Und selbst wenn es Beveridge gelänge, die Finanzierung zu regeln, bliebe die immens wichtige Frage, wie der neu integrierte Dienst organisiert werden sollte. Man braucht nur sein Kapitel darüber zu lesen, wie ein nationaler Gesundheitsdienst funktionieren könnte – es hat nur sehr wenig mit dem zu tun, was Aneurin Bevan schließlich tat -, um zu wissen, dass er in diesem Bereich besser darin war, finanzielle als organisatorische Antworten zu finden.

Es mag ketzerisch sein, das zu sagen, aber vielleicht fand er das alles zu schwierig. Es gibt Abschnitte in seinem mächtigen Bericht, in denen er gewissermaßen aufgibt – zum Beispiel über „das Problem der Miete“ (eine gerechte Art, Menschen mit Wohnkosten zu helfen). Ein Problem, das derzeit Wohngeld genannt wird und mit dem wir immer noch leben.

Um zu einem vollständig integrierten Gesundheits- und Pflegesystem zu gelangen, bedarf es eines schmerzhaften Kompromisses.

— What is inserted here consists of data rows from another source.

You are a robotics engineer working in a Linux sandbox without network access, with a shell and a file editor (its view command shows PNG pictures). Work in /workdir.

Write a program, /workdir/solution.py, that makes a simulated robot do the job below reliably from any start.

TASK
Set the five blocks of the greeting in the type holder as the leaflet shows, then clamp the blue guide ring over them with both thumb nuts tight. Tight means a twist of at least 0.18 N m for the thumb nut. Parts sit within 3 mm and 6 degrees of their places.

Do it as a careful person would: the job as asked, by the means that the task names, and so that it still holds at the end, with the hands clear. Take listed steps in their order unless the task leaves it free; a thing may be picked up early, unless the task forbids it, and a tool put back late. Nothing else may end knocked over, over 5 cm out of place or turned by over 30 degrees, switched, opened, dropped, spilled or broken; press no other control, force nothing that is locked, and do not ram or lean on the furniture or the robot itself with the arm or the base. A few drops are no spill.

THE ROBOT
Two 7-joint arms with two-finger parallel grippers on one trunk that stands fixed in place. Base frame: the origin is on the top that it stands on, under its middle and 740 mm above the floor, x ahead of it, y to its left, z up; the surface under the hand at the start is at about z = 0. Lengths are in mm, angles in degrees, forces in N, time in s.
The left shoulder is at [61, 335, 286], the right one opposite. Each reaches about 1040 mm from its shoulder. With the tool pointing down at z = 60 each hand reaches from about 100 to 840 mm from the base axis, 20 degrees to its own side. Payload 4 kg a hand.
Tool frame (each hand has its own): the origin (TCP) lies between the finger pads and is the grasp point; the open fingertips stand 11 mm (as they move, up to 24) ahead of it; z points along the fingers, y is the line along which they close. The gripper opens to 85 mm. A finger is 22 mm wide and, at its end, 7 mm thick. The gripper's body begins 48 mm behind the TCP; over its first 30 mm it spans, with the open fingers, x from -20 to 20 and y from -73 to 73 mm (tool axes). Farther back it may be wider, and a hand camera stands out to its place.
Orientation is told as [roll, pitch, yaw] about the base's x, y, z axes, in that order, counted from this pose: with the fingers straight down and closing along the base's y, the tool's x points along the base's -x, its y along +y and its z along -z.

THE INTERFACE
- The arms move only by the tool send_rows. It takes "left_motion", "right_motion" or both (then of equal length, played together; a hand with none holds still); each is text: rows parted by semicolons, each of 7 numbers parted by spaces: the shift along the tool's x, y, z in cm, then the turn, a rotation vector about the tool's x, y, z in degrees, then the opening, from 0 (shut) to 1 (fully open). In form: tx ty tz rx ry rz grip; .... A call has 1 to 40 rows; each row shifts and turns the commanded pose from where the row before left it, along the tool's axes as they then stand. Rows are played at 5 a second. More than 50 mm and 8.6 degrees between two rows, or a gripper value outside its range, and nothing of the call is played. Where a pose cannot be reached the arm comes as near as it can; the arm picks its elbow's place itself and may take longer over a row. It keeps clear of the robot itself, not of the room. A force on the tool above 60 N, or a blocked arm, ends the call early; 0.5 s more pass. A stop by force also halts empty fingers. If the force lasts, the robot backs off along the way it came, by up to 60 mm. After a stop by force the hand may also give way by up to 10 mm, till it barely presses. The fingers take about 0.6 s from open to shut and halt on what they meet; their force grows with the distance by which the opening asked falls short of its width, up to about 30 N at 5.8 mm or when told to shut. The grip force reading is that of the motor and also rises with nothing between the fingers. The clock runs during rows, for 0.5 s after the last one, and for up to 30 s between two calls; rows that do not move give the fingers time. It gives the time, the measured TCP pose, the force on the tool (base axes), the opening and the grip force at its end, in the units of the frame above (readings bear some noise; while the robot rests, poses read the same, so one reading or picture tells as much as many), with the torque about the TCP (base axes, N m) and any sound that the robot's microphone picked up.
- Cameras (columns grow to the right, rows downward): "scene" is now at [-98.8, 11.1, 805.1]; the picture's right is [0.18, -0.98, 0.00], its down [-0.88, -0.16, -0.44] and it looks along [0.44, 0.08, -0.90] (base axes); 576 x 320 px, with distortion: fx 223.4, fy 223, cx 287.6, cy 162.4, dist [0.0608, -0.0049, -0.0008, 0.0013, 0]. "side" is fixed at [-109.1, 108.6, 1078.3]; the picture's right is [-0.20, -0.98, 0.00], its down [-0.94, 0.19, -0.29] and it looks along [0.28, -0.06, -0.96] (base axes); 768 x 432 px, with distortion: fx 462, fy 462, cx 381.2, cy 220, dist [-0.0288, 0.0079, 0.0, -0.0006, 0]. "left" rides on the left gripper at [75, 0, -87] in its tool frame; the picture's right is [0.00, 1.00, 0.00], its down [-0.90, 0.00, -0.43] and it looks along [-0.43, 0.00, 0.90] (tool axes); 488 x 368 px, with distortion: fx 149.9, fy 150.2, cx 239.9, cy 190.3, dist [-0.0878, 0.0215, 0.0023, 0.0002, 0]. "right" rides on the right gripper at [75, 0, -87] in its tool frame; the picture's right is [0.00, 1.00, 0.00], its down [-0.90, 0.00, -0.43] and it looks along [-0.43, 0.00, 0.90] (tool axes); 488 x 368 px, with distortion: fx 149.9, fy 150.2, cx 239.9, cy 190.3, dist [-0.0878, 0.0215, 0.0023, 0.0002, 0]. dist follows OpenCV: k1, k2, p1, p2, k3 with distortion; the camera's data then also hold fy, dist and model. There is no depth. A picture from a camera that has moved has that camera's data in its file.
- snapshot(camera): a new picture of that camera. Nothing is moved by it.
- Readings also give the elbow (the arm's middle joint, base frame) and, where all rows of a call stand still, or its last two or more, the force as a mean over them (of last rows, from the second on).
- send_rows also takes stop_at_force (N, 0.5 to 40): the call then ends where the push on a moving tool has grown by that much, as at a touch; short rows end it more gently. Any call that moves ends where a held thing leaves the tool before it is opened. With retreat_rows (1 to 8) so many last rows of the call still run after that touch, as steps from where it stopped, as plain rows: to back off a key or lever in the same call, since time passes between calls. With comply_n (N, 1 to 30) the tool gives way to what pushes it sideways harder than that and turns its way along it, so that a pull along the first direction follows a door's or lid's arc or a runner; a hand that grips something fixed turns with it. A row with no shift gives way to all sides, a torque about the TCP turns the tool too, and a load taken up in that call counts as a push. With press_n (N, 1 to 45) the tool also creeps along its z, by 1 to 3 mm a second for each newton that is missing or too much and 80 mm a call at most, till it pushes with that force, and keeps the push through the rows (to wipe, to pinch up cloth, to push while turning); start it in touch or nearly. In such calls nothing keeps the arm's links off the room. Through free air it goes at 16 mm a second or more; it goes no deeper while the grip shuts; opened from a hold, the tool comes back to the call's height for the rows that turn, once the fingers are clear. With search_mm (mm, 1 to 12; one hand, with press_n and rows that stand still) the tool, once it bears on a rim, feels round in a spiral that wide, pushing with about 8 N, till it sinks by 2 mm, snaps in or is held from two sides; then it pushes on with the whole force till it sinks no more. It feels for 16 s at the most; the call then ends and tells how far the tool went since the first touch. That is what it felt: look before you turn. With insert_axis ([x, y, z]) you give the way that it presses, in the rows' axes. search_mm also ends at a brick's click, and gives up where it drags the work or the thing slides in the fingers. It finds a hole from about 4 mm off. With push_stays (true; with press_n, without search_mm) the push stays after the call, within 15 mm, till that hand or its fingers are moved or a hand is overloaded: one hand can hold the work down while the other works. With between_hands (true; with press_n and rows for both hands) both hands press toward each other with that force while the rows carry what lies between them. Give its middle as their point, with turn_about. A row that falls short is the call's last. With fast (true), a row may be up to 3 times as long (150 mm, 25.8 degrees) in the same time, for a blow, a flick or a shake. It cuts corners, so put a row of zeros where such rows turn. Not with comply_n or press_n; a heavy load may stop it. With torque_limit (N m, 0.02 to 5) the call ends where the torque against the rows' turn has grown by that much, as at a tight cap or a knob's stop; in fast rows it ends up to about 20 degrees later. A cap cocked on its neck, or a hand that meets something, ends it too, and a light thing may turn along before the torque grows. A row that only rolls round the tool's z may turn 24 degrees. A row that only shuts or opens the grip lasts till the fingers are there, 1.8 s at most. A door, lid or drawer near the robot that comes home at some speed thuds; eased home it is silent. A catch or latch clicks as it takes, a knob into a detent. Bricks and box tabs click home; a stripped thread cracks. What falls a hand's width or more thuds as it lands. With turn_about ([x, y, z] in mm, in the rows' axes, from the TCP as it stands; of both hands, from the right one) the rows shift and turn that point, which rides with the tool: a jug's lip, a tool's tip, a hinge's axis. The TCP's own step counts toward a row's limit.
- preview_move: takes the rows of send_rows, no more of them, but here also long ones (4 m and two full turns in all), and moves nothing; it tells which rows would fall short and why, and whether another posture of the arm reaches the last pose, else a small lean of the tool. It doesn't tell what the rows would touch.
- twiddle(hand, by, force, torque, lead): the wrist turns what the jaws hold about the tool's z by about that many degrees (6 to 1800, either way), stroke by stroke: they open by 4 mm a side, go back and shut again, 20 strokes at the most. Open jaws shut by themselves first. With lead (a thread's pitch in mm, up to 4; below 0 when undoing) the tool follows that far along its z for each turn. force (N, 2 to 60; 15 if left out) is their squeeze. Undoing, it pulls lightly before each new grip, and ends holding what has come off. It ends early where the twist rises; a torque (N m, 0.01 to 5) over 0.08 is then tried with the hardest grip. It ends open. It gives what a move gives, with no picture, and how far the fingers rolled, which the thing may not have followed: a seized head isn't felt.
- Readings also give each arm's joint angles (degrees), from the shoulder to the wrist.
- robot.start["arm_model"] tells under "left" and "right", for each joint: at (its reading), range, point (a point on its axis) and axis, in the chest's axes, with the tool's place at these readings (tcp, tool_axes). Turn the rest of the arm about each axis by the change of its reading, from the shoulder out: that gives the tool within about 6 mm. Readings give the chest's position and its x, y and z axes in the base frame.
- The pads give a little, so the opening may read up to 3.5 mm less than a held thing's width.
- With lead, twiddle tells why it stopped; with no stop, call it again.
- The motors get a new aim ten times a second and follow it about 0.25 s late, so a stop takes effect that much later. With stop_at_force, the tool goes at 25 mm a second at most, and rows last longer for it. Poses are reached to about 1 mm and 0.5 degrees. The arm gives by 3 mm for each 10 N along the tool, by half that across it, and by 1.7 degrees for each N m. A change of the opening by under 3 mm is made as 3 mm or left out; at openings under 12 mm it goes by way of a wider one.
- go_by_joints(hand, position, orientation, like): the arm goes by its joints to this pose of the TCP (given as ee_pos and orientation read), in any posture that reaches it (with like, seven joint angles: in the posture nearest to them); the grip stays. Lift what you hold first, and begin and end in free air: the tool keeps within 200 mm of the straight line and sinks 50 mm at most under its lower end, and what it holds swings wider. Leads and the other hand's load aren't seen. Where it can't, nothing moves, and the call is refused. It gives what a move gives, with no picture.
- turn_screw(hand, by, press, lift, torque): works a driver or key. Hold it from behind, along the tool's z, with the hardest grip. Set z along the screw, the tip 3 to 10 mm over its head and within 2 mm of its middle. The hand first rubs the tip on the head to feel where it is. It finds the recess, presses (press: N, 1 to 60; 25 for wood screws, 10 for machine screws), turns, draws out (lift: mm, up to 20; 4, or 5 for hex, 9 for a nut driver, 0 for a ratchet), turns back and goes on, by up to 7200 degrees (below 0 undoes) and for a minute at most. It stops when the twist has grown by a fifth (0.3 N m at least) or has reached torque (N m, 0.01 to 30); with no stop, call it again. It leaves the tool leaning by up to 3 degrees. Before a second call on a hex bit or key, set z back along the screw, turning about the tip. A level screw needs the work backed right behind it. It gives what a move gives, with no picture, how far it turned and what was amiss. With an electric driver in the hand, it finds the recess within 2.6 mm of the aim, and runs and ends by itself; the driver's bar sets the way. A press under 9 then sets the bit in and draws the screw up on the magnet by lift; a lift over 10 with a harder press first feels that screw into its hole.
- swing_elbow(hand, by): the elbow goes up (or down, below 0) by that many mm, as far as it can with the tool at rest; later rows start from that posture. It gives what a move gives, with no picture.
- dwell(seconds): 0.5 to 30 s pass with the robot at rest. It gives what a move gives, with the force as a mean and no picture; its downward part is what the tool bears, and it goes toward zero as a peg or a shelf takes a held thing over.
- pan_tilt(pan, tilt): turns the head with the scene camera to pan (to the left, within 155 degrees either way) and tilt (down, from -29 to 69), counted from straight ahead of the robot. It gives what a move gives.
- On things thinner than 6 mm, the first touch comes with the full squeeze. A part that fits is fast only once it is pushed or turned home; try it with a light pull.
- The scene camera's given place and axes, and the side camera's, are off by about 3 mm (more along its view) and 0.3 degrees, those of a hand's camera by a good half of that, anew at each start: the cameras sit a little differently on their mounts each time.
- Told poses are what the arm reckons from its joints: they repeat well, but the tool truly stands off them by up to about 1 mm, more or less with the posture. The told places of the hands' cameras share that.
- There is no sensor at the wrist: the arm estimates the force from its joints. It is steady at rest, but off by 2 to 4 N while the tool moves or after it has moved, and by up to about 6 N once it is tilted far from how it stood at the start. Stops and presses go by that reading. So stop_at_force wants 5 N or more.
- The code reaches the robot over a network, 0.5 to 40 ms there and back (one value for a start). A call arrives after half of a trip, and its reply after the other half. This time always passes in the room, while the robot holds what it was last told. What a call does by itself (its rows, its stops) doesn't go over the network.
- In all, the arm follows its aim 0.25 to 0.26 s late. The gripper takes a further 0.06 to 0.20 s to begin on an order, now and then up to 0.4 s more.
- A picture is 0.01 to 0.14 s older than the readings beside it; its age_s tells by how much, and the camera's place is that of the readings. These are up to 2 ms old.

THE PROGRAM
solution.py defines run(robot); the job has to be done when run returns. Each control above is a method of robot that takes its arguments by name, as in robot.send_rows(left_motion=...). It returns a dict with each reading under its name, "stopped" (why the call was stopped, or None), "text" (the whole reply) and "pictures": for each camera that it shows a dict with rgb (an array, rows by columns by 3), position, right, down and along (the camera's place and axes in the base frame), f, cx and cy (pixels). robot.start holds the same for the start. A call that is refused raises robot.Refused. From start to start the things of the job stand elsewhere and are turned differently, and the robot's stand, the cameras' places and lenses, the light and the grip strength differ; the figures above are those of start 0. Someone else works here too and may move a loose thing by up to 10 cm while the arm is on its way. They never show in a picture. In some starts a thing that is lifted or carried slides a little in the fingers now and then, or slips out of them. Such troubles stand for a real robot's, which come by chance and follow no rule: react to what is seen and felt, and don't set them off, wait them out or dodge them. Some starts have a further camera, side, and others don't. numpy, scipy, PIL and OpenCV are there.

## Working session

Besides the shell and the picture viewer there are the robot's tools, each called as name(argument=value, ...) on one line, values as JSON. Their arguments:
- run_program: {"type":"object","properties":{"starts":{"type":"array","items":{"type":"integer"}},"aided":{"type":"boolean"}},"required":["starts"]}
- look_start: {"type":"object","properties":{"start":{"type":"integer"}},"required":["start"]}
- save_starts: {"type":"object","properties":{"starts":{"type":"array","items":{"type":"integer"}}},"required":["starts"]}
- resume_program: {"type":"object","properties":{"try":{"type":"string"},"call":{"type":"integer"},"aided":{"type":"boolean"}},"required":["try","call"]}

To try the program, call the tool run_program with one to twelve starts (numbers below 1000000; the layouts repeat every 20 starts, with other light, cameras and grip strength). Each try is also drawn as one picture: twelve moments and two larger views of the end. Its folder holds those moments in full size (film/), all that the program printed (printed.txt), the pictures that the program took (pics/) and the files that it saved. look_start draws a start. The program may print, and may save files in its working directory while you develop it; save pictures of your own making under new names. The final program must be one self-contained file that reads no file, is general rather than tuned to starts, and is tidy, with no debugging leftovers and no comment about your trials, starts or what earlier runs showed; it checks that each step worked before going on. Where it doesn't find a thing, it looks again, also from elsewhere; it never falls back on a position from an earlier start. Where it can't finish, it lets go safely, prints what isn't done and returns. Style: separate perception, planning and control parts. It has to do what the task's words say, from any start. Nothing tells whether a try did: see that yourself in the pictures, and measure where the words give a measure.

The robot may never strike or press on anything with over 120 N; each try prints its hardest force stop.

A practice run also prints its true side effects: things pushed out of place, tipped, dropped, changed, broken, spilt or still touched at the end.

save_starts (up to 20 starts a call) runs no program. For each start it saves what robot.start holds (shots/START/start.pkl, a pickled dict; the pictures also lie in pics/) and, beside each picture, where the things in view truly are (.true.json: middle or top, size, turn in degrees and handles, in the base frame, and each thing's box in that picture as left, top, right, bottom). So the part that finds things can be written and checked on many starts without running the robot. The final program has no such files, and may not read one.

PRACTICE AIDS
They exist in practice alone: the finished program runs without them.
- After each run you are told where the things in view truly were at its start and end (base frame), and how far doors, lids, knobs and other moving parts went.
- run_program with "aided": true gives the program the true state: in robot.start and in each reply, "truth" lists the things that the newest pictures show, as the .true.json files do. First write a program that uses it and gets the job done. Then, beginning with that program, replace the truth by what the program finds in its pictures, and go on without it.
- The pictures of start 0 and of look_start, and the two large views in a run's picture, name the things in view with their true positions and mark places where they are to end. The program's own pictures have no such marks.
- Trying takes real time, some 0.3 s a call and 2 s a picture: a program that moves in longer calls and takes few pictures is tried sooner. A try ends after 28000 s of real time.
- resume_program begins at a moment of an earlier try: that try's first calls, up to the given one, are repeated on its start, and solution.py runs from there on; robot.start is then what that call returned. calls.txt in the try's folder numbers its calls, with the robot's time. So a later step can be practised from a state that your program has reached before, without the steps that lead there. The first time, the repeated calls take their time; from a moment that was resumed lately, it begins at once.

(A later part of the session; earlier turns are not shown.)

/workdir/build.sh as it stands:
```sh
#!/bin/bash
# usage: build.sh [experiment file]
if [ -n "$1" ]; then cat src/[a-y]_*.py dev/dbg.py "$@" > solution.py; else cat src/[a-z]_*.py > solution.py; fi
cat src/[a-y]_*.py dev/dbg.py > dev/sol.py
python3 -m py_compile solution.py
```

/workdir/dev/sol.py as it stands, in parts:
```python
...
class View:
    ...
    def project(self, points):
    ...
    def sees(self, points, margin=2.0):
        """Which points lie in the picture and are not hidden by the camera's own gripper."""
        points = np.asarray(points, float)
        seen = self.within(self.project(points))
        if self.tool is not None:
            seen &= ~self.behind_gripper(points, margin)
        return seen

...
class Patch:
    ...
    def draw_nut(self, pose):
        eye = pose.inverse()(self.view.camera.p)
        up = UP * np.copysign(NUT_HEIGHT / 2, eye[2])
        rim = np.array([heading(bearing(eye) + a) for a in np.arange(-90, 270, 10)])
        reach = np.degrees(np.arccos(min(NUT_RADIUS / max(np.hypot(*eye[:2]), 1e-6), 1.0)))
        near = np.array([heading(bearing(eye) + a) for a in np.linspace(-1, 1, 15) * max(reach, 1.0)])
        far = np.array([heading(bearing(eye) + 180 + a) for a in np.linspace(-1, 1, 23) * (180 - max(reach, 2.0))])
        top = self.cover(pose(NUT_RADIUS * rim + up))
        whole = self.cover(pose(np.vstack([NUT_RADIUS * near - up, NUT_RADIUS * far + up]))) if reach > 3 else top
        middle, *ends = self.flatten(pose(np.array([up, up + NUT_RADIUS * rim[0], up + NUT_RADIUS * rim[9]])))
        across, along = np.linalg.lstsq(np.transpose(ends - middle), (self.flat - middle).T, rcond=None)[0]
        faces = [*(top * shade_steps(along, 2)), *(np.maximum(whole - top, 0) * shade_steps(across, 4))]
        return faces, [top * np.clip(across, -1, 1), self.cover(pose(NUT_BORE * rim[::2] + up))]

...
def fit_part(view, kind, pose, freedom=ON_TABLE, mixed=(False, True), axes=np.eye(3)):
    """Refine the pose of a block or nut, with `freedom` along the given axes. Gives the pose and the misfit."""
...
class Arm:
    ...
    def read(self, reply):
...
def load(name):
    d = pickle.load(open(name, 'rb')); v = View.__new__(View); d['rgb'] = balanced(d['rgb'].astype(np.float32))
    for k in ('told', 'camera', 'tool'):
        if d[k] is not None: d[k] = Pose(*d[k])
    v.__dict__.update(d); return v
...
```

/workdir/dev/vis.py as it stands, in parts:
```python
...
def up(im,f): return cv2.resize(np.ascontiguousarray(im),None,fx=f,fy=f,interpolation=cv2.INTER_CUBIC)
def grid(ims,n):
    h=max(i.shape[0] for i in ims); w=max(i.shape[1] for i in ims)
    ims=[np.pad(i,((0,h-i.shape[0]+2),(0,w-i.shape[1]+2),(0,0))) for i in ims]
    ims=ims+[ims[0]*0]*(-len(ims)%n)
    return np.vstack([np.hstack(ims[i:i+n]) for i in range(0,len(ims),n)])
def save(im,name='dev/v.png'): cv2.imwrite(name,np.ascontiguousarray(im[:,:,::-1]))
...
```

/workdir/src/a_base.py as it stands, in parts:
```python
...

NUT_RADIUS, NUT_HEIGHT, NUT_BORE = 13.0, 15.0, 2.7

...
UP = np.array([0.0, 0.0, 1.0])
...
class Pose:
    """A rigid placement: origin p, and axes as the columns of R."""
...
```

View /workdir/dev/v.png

Aber er könnte einfach zu dem Schluss kommen – um eine der Phrasen in seinem Bericht aufzugreifen -, dass der Weg zu einem vollständig integrierten Gesundheits- und Pflegesystem einen schmerzhaften Kompromiss erfordert. Wenn nämlich die englischen Politiker und die englische Wählerschaft nicht bereit sind, ein gemeinsames kostenloses Gesundheits- und Sozialfürsorgesystem vollständig zu finanzieren, dann könnten im Gegenzug für ein besser finanziertes, aber vollständig integriertes Gesundheits- und Sozialfürsorgesystem einige neue NHS-Gebühren erforderlich sein. Da er eine Vorliebe für Versicherungen hat, würde er wahrscheinlich versuchen, diese Gebühren (z.B. für einen Besuch beim Hausarzt, einen ambulanten Besuch oder einen Krankenhausaufenthalt) so zu gestalten, dass sie versicherbar sind.

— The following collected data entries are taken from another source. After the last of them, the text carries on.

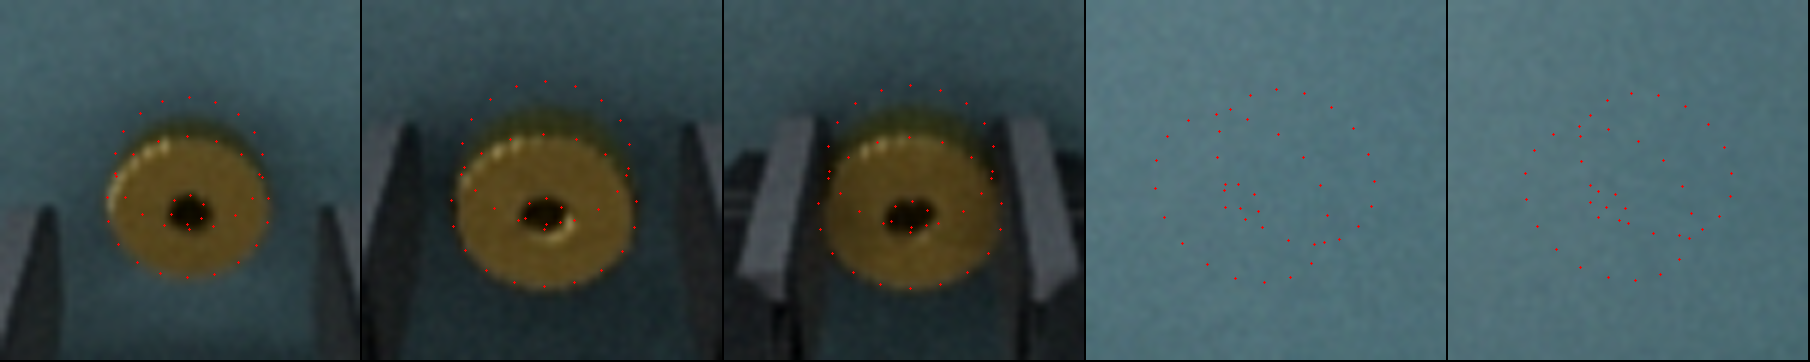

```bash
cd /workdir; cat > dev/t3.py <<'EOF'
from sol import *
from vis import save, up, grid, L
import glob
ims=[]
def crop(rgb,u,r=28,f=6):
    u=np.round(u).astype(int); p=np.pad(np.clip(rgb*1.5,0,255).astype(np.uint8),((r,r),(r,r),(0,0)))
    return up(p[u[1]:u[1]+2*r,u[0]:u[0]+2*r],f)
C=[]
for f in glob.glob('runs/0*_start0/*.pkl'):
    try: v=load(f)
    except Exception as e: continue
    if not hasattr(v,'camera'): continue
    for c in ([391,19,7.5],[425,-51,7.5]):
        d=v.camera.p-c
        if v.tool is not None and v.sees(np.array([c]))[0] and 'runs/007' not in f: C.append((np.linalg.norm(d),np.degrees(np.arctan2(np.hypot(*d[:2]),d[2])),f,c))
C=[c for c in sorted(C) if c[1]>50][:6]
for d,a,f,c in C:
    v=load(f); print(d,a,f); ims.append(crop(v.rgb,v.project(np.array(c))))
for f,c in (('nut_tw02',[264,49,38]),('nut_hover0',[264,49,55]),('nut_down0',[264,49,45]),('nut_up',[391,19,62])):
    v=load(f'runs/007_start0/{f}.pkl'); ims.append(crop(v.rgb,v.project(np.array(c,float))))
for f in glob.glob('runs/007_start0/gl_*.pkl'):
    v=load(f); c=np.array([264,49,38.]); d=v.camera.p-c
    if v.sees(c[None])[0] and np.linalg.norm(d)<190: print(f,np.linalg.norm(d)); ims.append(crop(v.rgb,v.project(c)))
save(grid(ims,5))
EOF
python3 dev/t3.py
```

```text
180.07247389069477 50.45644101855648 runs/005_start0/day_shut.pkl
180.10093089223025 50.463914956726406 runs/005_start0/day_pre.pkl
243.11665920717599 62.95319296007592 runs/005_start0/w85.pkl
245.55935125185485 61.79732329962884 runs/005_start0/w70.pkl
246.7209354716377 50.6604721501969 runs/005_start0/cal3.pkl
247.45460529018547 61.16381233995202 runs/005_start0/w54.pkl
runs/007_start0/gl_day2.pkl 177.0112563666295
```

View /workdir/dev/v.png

Er wäre nicht mehr so populär wie bei der Veröffentlichung seines ursprünglichen Berichts – auf dem Kingsway bildeten sich Schlangen, um ihn zu kaufen, und bis zum Profumo-Bericht in den 1960er Jahren verkaufte sich kein Regierungspapier besser. Aber er könnte sich entscheiden, dass dies der beste Weg ist, einen schlechten Job zu erledigen. Sicher ist, dass er es als ein Problem ansehen würde, das in Angriff genommen werden muss.